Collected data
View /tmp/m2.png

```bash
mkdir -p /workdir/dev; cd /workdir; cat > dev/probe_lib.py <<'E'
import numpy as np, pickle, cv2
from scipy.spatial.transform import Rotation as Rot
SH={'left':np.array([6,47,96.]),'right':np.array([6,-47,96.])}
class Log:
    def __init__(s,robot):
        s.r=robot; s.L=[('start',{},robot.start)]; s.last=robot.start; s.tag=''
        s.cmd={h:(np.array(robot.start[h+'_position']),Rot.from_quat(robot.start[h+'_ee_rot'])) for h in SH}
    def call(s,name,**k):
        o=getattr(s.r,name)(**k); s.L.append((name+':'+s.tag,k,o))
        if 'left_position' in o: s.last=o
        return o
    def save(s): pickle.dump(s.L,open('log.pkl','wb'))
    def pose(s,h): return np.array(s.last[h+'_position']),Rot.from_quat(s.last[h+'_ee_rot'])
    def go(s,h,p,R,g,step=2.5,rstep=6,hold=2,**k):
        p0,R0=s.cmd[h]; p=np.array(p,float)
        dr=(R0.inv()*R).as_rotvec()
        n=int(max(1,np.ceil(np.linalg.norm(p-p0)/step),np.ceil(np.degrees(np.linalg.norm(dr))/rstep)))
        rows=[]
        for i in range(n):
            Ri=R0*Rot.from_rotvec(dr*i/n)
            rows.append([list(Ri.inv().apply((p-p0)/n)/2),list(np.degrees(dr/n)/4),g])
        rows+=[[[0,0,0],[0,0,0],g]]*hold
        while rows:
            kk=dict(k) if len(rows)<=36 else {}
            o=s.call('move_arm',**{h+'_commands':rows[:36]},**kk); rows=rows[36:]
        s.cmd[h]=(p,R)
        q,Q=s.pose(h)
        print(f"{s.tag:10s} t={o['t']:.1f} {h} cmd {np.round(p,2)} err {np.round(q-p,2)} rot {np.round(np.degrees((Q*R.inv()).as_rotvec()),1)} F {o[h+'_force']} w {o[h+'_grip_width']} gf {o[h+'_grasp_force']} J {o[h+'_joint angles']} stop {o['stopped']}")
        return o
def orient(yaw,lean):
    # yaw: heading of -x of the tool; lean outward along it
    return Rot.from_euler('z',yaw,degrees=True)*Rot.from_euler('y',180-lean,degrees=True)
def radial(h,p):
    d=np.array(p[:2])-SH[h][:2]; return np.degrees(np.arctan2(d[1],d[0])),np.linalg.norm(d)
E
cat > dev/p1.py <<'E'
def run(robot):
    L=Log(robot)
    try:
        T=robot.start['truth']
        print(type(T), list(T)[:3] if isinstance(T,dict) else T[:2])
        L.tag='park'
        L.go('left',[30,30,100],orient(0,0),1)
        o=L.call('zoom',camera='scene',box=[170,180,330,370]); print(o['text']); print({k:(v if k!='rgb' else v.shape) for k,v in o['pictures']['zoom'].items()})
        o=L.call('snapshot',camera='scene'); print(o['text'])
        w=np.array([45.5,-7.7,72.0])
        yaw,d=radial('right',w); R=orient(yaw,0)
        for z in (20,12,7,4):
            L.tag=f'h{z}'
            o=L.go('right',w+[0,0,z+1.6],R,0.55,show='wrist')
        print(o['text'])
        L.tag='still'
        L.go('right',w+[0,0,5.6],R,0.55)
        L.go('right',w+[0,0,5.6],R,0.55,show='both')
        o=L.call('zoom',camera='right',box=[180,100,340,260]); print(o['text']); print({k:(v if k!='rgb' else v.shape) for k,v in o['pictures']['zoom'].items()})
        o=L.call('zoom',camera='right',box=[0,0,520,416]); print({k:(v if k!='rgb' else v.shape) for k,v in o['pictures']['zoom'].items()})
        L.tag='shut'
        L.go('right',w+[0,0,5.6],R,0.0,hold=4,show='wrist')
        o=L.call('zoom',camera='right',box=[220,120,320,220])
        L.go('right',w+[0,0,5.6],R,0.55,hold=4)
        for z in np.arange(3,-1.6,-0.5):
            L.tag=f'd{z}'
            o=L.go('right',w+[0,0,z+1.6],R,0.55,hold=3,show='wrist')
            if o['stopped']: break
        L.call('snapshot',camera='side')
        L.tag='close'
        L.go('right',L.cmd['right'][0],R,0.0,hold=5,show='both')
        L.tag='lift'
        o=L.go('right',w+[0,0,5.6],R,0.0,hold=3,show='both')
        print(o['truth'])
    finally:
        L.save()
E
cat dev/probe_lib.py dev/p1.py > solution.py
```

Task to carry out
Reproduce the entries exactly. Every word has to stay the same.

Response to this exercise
View /tmp/m2.png

```bash
mkdir -p /workdir/dev; cd /workdir; cat > dev/probe_lib.py <<'E'
import numpy as np, pickle, cv2
from scipy.spatial.transform import Rotation as Rot
SH={'left':np.array([6,47,96.]),'right':np.array([6,-47,96.])}
class Log:
    def __init__(s,robot):
        s.r=robot; s.L=[('start',{},robot.start)]; s.last=robot.start; s.tag=''
        s.cmd={h:(np.array(robot.start[h+'_position']),Rot.from_quat(robot.start[h+'_ee_rot'])) for h in SH}
    def call(s,name,**k):
        o=getattr(s.r,name)(**k); s.L.append((name+':'+s.tag,k,o))
        if 'left_position' in o: s.last=o
        return o
    def save(s): pickle.dump(s.L,open('log.pkl','wb'))
    def pose(s,h): return np.array(s.last[h+'_position']),Rot.from_quat(s.last[h+'_ee_rot'])
    def go(s,h,p,R,g,step=2.5,rstep=6,hold=2,**k):
        p0,R0=s.cmd[h]; p=np.array(p,float)
        dr=(R0.inv()*R).as_rotvec()
        n=int(max(1,np.ceil(np.linalg.norm(p-p0)/step),np.ceil(np.degrees(np.linalg.norm(dr))/rstep)))
        rows=[]
        for i in range(n):
            Ri=R0*Rot.from_rotvec(dr*i/n)
            rows.append([list(Ri.inv().apply((p-p0)/n)/2),list(np.degrees(dr/n)/4),g])
        rows+=[[[0,0,0],[0,0,0],g]]*hold
        while rows:
            kk=dict(k) if len(rows)<=36 else {}
            o=s.call('move_arm',**{h+'_commands':rows[:36]},**kk); rows=rows[36:]
        s.cmd[h]=(p,R)
        q,Q=s.pose(h)
        print(f"{s.tag:10s} t={o['t']:.1f} {h} cmd {np.round(p,2)} err {np.round(q-p,2)} rot {np.round(np.degrees((Q*R.inv()).as_rotvec()),1)} F {o[h+'_force']} w {o[h+'_grip_width']} gf {o[h+'_grasp_force']} J {o[h+'_joint angles']} stop {o['stopped']}")
        return o
def orient(yaw,lean):
    # yaw: heading of -x of the tool; lean outward along it
    return Rot.from_euler('z',yaw,degrees=True)*Rot.from_euler('y',180-lean,degrees=True)
def radial(h,p):
    d=np.array(p[:2])-SH[h][:2]; return np.degrees(np.arctan2(d[1],d[0])),np.linalg.norm(d)
E
cat > dev/p1.py <<'E'
def run(robot):
    L=Log(robot)
    try:
        T=robot.start['truth']
        print(type(T), list(T)[:3] if isinstance(T,dict) else T[:2])
        L.tag='park'
        L.go('left',[30,30,100],orient(0,0),1)
        o=L.call('zoom',camera='scene',box=[170,180,330,370]); print(o['text']); print({k:(v if k!='rgb' else v.shape) for k,v in o['pictures']['zoom'].items()})
        o=L.call('snapshot',camera='scene'); print(o['text'])
        w=np.array([45.5,-7.7,72.0])
        yaw,d=radial('right',w); R=orient(yaw,0)
        for z in (20,12,7,4):
            L.tag=f'h{z}'
            o=L.go('right',w+[0,0,z+1.6],R,0.55,show='wrist')
        print(o['text'])
        L.tag='still'
        L.go('right',w+[0,0,5.6],R,0.55)
        L.go('right',w+[0,0,5.6],R,0.55,show='both')
        o=L.call('zoom',camera='right',box=[180,100,340,260]); print(o['text']); print({k:(v if k!='rgb' else v.shape) for k,v in o['pictures']['zoom'].items()})
        o=L.call('zoom',camera='right',box=[0,0,520,416]); print({k:(v if k!='rgb' else v.shape) for k,v in o['pictures']['zoom'].items()})
        L.tag='shut'
        L.go('right',w+[0,0,5.6],R,0.0,hold=4,show='wrist')
        o=L.call('zoom',camera='right',box=[220,120,320,220])
        L.go('right',w+[0,0,5.6],R,0.55,hold=4)
        for z in np.arange(3,-1.6,-0.5):
            L.tag=f'd{z}'
            o=L.go('right',w+[0,0,z+1.6],R,0.55,hold=3,show='wrist')
            if o['stopped']: break
        L.call('snapshot',camera='side')
        L.tag='close'
        L.go('right',L.cmd['right'][0],R,0.0,hold=5,show='both')
        L.tag='lift'
        o=L.go('right',w+[0,0,5.6],R,0.0,hold=3,show='both')
        print(o['truth'])
    finally:
        L.save()
E
cat dev/probe_lib.py dev/p1.py > solution.py
```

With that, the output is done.